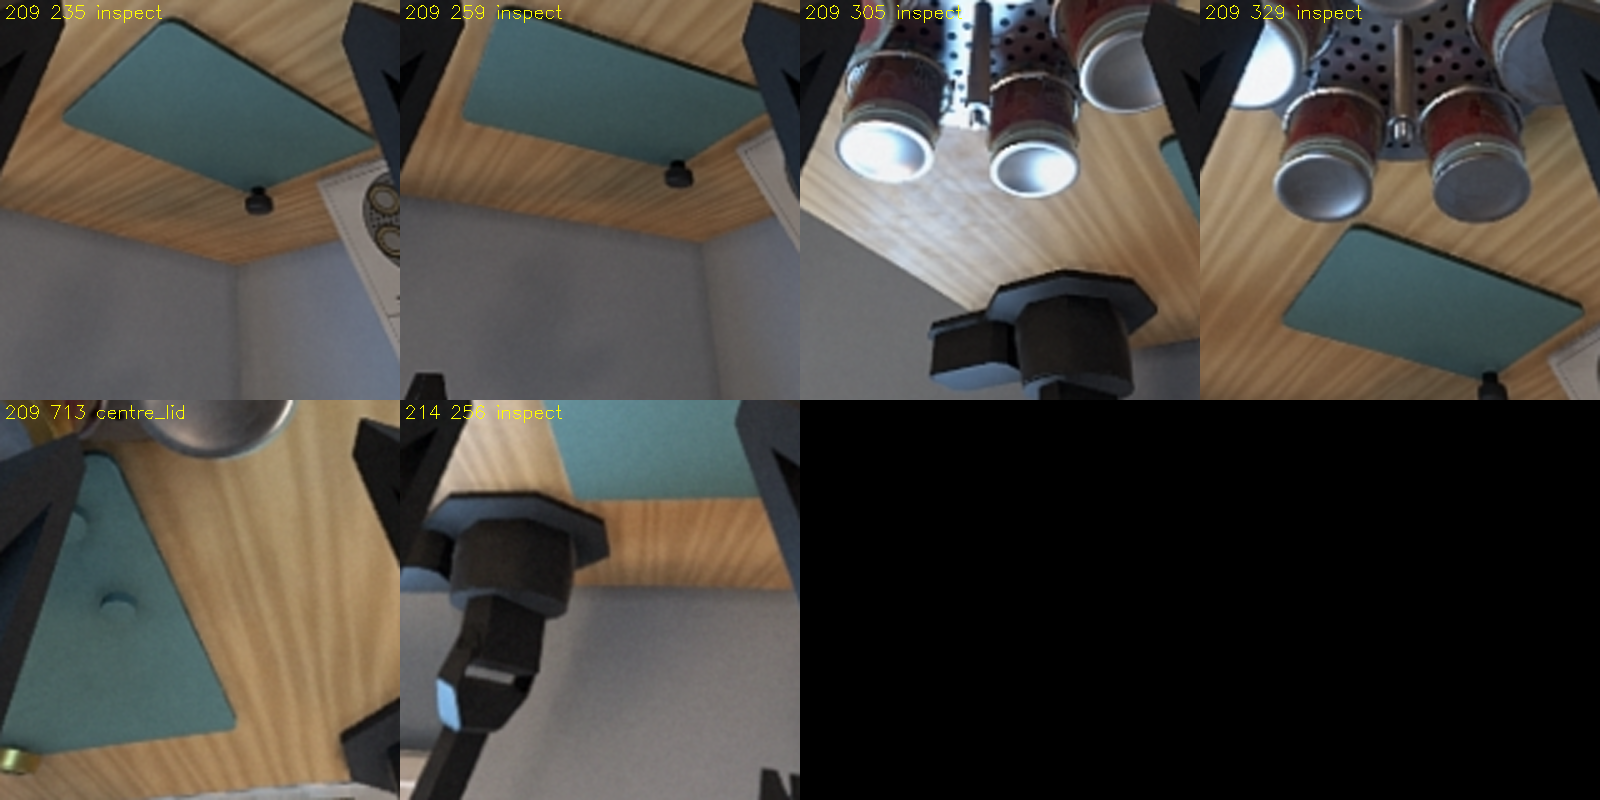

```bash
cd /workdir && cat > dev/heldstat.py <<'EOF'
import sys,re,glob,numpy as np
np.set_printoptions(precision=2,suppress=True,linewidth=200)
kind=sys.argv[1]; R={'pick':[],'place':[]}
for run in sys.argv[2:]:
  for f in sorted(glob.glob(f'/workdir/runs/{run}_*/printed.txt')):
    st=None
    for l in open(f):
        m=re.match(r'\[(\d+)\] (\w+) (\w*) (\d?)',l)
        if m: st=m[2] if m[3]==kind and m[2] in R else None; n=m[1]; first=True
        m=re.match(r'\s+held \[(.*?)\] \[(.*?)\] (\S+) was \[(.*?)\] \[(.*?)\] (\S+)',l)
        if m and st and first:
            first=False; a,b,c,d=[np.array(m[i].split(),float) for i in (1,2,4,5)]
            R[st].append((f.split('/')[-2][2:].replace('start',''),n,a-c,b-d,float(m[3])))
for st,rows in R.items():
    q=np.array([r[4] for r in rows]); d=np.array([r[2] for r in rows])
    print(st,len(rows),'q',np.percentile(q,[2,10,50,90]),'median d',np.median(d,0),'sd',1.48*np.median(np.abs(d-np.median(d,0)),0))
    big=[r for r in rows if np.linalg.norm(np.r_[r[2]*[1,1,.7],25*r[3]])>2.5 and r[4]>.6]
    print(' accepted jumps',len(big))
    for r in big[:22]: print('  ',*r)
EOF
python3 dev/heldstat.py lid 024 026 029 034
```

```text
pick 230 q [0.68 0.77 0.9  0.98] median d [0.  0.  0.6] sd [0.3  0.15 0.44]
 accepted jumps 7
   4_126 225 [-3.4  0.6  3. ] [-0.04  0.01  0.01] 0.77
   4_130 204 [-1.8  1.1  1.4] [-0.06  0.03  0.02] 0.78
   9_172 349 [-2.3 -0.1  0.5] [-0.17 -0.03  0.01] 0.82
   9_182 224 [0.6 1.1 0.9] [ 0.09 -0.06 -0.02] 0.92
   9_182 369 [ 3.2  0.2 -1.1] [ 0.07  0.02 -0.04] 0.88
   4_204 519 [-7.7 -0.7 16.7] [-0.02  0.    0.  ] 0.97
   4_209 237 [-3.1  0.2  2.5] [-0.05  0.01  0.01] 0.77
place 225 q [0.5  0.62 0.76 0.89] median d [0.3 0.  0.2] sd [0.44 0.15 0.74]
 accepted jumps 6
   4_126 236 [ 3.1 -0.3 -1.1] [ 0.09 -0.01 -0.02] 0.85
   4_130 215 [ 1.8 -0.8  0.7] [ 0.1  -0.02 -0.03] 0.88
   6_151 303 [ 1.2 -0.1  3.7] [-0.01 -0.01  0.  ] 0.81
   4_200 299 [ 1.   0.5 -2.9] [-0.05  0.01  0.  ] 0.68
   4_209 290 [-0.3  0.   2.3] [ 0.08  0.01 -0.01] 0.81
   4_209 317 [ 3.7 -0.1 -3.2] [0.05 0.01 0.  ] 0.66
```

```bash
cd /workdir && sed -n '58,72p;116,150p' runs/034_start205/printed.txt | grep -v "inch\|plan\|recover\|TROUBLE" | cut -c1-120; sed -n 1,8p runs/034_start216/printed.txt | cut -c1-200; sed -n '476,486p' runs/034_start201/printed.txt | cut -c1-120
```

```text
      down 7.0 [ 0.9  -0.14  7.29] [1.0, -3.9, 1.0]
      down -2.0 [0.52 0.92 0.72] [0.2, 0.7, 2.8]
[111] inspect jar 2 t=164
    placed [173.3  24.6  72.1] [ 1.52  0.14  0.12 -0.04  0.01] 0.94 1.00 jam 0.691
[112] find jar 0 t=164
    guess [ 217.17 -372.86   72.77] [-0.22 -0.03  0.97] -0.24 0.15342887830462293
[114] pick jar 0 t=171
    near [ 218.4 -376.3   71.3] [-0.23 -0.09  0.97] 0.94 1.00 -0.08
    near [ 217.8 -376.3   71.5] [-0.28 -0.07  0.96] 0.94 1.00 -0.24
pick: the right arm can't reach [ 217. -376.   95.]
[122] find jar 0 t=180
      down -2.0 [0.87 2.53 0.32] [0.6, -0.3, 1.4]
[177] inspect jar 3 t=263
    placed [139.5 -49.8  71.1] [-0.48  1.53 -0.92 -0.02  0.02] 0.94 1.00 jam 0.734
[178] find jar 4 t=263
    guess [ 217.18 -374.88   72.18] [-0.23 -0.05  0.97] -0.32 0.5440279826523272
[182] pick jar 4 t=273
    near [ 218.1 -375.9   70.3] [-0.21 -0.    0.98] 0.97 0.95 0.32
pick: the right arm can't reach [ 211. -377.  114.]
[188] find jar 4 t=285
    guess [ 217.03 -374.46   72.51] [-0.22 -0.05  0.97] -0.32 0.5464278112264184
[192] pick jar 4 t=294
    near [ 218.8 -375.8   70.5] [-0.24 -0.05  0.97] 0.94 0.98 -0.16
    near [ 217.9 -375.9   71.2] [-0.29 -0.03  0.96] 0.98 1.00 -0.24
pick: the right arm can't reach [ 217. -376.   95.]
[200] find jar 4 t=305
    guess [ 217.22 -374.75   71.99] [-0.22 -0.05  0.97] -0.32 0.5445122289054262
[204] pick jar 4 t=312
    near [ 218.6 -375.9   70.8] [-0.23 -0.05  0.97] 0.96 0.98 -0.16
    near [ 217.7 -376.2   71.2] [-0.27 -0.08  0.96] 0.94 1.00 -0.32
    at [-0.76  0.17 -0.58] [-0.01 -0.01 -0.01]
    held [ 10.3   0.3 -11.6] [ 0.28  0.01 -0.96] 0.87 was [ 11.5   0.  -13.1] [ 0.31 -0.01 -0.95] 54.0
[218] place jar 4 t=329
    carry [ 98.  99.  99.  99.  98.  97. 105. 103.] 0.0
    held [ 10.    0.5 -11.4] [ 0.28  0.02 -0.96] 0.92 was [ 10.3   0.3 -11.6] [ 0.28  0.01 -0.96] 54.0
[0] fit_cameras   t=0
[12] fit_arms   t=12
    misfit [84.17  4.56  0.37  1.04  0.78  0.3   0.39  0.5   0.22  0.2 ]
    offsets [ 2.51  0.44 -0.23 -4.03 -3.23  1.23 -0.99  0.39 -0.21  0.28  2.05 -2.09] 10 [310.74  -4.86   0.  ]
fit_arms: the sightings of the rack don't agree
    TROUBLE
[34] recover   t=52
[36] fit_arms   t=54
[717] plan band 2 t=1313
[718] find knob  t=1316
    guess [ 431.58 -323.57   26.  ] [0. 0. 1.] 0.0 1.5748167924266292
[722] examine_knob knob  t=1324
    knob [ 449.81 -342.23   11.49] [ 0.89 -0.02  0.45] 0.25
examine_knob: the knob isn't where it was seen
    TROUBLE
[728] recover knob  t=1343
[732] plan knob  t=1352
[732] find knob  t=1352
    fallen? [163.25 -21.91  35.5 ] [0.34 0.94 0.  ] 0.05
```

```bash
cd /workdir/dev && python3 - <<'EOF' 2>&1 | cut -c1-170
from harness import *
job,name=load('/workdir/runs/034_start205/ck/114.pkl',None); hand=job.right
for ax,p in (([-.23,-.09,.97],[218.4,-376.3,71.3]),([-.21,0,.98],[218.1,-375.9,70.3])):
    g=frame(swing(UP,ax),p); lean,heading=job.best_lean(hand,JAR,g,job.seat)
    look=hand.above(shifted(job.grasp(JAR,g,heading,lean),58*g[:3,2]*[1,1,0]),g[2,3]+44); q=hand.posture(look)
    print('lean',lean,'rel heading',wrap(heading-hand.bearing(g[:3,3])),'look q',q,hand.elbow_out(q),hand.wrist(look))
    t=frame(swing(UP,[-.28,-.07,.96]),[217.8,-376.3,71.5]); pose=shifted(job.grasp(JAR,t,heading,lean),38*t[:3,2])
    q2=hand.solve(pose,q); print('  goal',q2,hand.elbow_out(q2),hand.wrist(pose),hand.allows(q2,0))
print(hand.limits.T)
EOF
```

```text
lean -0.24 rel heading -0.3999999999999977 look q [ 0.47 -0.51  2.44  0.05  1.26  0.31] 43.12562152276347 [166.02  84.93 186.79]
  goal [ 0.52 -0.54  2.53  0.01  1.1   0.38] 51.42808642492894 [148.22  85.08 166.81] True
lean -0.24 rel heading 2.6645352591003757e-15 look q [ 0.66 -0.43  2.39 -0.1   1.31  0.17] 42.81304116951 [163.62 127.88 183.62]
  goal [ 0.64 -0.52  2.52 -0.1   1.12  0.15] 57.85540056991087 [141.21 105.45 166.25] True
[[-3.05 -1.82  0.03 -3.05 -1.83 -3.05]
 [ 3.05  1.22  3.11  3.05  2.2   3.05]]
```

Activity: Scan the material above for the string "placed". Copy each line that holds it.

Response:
    placed [173.3  24.6  72.1] [ 1.52  0.14  0.12 -0.04  0.01] 0.94 1.00 jam 0.691
    placed [139.5 -49.8  71.1] [-0.48  1.53 -0.92 -0.02  0.02] 0.94 1.00 jam 0.734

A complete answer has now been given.